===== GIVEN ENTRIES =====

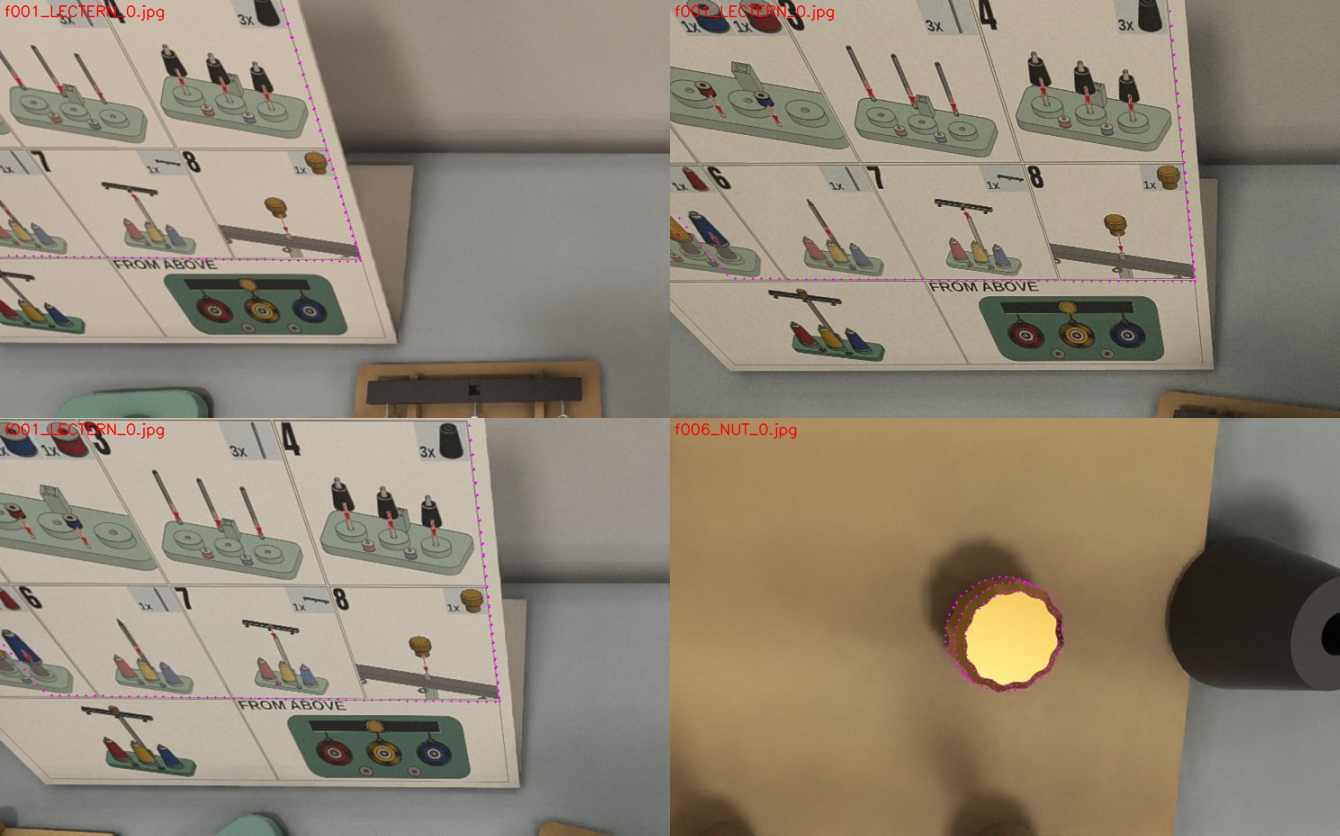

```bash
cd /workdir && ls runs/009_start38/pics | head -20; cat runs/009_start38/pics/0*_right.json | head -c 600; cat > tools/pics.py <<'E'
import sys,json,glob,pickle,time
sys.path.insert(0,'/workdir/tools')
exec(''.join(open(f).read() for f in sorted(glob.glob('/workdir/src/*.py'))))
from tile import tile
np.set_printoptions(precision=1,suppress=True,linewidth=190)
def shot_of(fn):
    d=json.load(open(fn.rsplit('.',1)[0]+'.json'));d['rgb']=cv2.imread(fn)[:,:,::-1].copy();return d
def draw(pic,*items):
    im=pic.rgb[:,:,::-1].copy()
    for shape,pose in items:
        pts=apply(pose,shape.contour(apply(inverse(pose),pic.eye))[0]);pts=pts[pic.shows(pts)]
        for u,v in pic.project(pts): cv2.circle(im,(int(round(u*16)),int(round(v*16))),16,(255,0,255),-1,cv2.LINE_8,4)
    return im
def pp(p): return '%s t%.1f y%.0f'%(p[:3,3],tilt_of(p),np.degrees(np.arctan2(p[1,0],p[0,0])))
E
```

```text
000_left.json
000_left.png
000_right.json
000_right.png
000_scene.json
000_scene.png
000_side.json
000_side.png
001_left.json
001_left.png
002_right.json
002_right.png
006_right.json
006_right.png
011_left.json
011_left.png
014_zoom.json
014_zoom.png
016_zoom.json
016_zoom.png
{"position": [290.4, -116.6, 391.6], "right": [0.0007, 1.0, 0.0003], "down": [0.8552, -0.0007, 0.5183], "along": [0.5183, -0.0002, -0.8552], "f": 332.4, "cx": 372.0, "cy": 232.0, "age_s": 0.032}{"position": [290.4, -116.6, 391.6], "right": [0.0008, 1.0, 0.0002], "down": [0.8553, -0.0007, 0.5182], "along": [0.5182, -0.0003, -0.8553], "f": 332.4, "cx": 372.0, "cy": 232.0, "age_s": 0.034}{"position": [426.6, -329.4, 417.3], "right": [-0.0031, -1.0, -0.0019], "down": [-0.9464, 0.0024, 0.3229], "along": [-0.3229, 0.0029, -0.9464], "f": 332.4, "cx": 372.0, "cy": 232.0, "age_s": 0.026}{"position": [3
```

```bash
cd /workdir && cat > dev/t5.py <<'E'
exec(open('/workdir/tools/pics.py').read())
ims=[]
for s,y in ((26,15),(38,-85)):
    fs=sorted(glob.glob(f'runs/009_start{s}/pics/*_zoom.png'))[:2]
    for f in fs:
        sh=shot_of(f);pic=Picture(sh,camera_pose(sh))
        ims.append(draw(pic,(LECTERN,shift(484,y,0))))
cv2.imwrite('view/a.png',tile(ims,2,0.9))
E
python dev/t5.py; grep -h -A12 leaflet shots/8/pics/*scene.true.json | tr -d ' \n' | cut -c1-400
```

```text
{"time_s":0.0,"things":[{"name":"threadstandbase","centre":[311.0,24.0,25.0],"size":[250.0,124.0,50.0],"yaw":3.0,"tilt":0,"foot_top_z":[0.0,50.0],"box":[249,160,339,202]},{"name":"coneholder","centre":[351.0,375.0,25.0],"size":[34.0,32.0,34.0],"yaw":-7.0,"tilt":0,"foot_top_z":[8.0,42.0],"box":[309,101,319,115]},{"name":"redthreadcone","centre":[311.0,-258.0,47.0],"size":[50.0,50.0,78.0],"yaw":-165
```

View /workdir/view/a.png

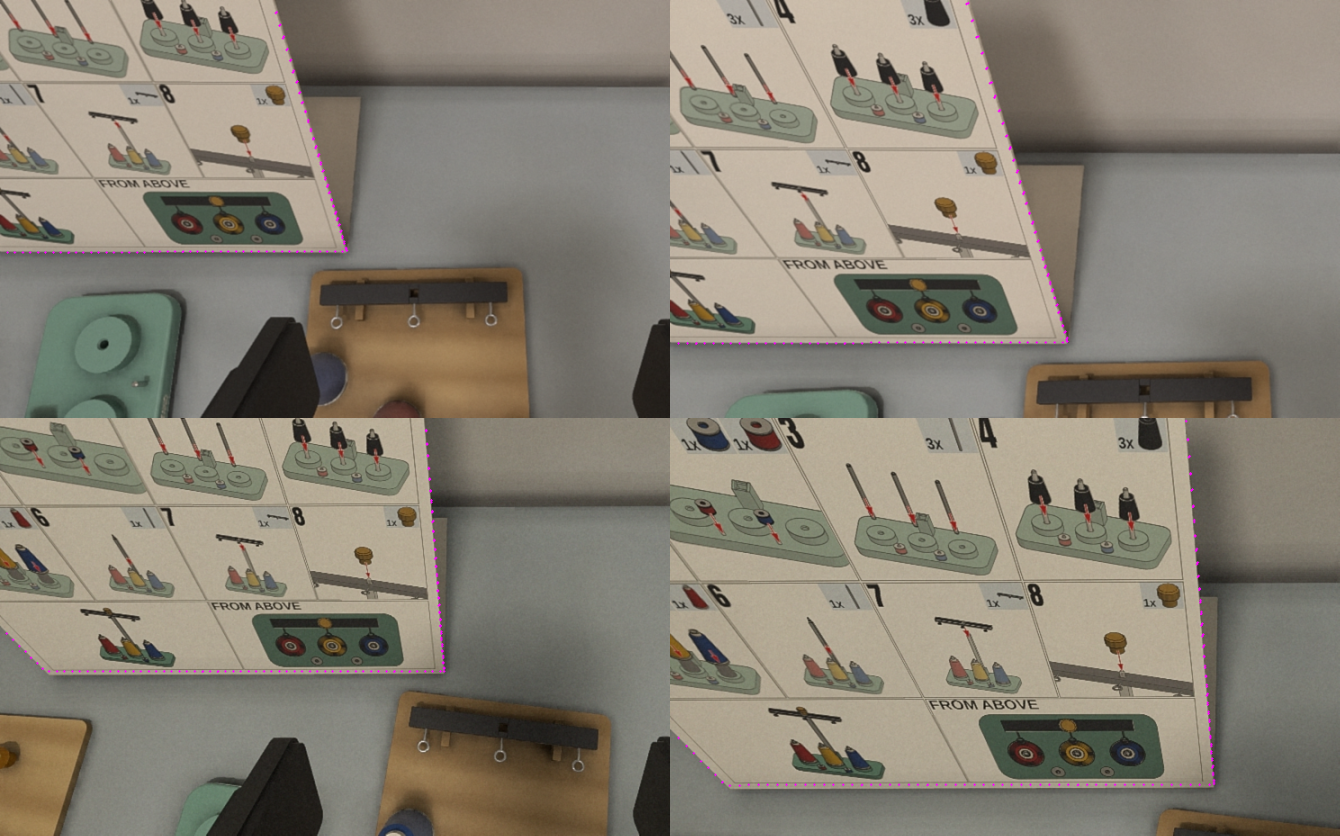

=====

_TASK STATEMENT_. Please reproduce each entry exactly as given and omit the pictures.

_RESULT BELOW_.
```bash
cd /workdir && ls runs/009_start38/pics | head -20; cat runs/009_start38/pics/0*_right.json | head -c 600; cat > tools/pics.py <<'E'
import sys,json,glob,pickle,time
sys.path.insert(0,'/workdir/tools')
exec(''.join(open(f).read() for f in sorted(glob.glob('/workdir/src/*.py'))))
from tile import tile
np.set_printoptions(precision=1,suppress=True,linewidth=190)
def shot_of(fn):
    d=json.load(open(fn.rsplit('.',1)[0]+'.json'));d['rgb']=cv2.imread(fn)[:,:,::-1].copy();return d
def draw(pic,*items):
    im=pic.rgb[:,:,::-1].copy()
    for shape,pose in items:
        pts=apply(pose,shape.contour(apply(inverse(pose),pic.eye))[0]);pts=pts[pic.shows(pts)]
        for u,v in pic.project(pts): cv2.circle(im,(int(round(u*16)),int(round(v*16))),16,(255,0,255),-1,cv2.LINE_8,4)
    return im
def pp(p): return '%s t%.1f y%.0f'%(p[:3,3],tilt_of(p),np.degrees(np.arctan2(p[1,0],p[0,0])))
E
```

```text
000_left.json
000_left.png
000_right.json
000_right.png
000_scene.json
000_scene.png
000_side.json
000_side.png
001_left.json
001_left.png
002_right.json
002_right.png
006_right.json
006_right.png
011_left.json
011_left.png
014_zoom.json
014_zoom.png
016_zoom.json
016_zoom.png
{"position": [290.4, -116.6, 391.6], "right": [0.0007, 1.0, 0.0003], "down": [0.8552, -0.0007, 0.5183], "along": [0.5183, -0.0002, -0.8552], "f": 332.4, "cx": 372.0, "cy": 232.0, "age_s": 0.032}{"position": [290.4, -116.6, 391.6], "right": [0.0008, 1.0, 0.0002], "down": [0.8553, -0.0007, 0.5182], "along": [0.5182, -0.0003, -0.8553], "f": 332.4, "cx": 372.0, "cy": 232.0, "age_s": 0.034}{"position": [426.6, -329.4, 417.3], "right": [-0.0031, -1.0, -0.0019], "down": [-0.9464, 0.0024, 0.3229], "along": [-0.3229, 0.0029, -0.9464], "f": 332.4, "cx": 372.0, "cy": 232.0, "age_s": 0.026}{"position": [3
```

```bash
cd /workdir && cat > dev/t5.py <<'E'
exec(open('/workdir/tools/pics.py').read())
ims=[]
for s,y in ((26,15),(38,-85)):
    fs=sorted(glob.glob(f'runs/009_start{s}/pics/*_zoom.png'))[:2]
    for f in fs:
        sh=shot_of(f);pic=Picture(sh,camera_pose(sh))
        ims.append(draw(pic,(LECTERN,shift(484,y,0))))
cv2.imwrite('view/a.png',tile(ims,2,0.9))
E
python dev/t5.py; grep -h -A12 leaflet shots/8/pics/*scene.true.json | tr -d ' \n' | cut -c1-400
```

```text
{"time_s":0.0,"things":[{"name":"threadstandbase","centre":[311.0,24.0,25.0],"size":[250.0,124.0,50.0],"yaw":3.0,"tilt":0,"foot_top_z":[0.0,50.0],"box":[249,160,339,202]},{"name":"coneholder","centre":[351.0,375.0,25.0],"size":[34.0,32.0,34.0],"yaw":-7.0,"tilt":0,"foot_top_z":[8.0,42.0],"box":[309,101,319,115]},{"name":"redthreadcone","centre":[311.0,-258.0,47.0],"size":[50.0,50.0,78.0],"yaw":-165
```

View /workdir/view/a.png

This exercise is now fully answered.